Urea: A Low Cost Nitrogen Fertilizer with Special Management Requirements

Tall grass

Urea (46-0-0) usually has the lowest cost per pound of nitrogen compared to other single-element nitrogen fertilizers. However, urea undergoes unique chemical transformations when field applied and severe losses in efficiency may result if special management practices are not followed. The purpose of this fact sheet is to briefly describe urea transformations and to suggest how urea-N may be conserved with proper management in the field.

Urea Composition and Transformation  in the Field

In common with most commercial nitrogen fertilizers, urea is manufactured from anhydrous ammonia (NH3). The high analysis of urea—46% N—is the main reason for the low cost of this form of nitrogen fertilizer. Freight costs and storage and handling are all lower than with lower analysis fertilizers such as ammonium nitrate (34-0-0) or ammonium sulfate (21-0-0).

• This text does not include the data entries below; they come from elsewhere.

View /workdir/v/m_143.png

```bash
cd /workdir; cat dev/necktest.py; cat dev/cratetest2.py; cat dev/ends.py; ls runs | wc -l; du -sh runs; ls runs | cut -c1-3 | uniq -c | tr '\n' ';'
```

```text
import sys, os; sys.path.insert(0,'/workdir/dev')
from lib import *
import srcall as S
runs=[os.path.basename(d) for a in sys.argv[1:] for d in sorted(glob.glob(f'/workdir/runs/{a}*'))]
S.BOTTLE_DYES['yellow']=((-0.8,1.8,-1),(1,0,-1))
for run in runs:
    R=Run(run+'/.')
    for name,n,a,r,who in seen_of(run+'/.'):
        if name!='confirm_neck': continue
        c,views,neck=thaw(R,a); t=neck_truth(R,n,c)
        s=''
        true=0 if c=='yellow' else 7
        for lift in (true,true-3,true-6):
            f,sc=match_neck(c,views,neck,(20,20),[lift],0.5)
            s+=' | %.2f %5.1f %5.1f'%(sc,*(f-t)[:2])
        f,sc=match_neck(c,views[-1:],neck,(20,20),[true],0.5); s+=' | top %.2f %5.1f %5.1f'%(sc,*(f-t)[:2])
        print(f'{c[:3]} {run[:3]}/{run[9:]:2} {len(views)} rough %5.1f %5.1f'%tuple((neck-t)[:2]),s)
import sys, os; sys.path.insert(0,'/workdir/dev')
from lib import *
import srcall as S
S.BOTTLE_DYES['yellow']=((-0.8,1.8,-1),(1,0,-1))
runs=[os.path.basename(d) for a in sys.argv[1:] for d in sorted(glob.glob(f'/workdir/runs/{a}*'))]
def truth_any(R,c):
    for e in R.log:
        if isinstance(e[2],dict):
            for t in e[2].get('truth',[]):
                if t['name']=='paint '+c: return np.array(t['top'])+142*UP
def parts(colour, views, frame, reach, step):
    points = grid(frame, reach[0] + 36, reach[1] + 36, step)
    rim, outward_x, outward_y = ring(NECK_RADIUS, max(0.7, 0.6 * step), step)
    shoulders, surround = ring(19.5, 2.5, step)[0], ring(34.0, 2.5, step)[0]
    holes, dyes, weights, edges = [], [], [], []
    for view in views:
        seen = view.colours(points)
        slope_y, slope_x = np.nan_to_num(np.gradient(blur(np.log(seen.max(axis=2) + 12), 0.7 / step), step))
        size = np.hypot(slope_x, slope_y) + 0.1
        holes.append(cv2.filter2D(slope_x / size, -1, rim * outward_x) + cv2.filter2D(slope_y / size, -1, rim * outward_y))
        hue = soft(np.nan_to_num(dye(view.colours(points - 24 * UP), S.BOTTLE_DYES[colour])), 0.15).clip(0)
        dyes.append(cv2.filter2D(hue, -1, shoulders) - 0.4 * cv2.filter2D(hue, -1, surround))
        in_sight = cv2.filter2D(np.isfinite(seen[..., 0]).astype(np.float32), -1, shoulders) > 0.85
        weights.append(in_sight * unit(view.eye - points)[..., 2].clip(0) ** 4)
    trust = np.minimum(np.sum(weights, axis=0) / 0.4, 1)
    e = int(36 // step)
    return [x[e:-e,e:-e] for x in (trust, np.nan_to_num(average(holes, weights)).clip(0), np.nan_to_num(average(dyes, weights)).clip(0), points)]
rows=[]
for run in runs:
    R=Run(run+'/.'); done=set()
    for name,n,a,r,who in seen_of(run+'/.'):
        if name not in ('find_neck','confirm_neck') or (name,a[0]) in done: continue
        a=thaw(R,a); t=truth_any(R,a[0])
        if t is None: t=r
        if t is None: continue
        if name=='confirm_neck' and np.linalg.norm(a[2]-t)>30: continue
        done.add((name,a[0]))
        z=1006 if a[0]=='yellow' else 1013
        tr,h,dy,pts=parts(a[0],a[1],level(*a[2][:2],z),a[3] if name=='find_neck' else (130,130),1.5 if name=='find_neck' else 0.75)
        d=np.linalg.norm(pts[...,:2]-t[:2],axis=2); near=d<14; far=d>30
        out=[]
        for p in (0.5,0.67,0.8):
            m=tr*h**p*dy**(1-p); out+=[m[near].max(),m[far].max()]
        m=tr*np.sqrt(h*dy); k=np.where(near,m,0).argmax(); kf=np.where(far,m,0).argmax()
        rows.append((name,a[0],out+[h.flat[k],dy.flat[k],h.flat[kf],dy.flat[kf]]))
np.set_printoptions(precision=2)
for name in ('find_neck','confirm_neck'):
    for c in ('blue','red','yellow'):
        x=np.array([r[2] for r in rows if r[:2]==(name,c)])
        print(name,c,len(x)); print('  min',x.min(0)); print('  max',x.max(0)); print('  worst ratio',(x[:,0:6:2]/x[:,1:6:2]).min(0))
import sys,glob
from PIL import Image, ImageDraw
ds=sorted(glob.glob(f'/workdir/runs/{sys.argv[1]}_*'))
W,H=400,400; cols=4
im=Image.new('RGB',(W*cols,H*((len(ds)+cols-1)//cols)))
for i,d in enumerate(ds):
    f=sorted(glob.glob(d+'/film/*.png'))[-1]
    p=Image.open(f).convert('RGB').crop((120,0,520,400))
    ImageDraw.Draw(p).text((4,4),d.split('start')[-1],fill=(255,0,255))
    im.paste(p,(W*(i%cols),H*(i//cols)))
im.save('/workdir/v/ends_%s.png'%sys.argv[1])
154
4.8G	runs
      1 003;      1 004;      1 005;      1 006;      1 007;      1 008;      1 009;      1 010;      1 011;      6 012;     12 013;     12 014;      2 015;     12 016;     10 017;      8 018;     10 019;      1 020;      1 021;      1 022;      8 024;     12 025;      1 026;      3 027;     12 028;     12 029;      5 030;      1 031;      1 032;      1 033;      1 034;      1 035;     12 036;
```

When field applied, urea changes to ammonium bicarbonate. This is a natural process resulting from the activity of the enzyme urease. Chemically the reaction is:

(NH2)CO + 2H2O ))) NH4HCO3 + OH-

This chemical reaction takes place after the urea is dissolved in water and will be complete within about 48 hours under field conditions. The water solution in which the reaction takes place has an alkaline pH, to as high as 8.5, and the ammonium (NH4+) tends to convert to ammonia gas (NH3). This gas will volatilize to the air if not protected. Urea placed on the soil surface or plant foliage may loose from 50% to 90% of its N as ammonia if not protected within a few hours of application.

Conserving Urea-N

If the urea-to-NH4 reaction takes place in the soil the nitrogen will be captured as exchangeable ammonium on the soil exchange complex and little if any loss of ammonia gas to the air will occur. Therefore, the key to conserving urea fertilizer nitrogen is to put the urea into the soil and not merely on the soil.

Soil incorporation of urea can be done several ways. Since urea is completely water soluble, when applied to the soil surface it can be moved down with irrigation water or rainfall, if one or the other occurs immediately after fertilization. Also, urea can be broadcast and plowed down immediately. And urea can be injected or banded into the soil.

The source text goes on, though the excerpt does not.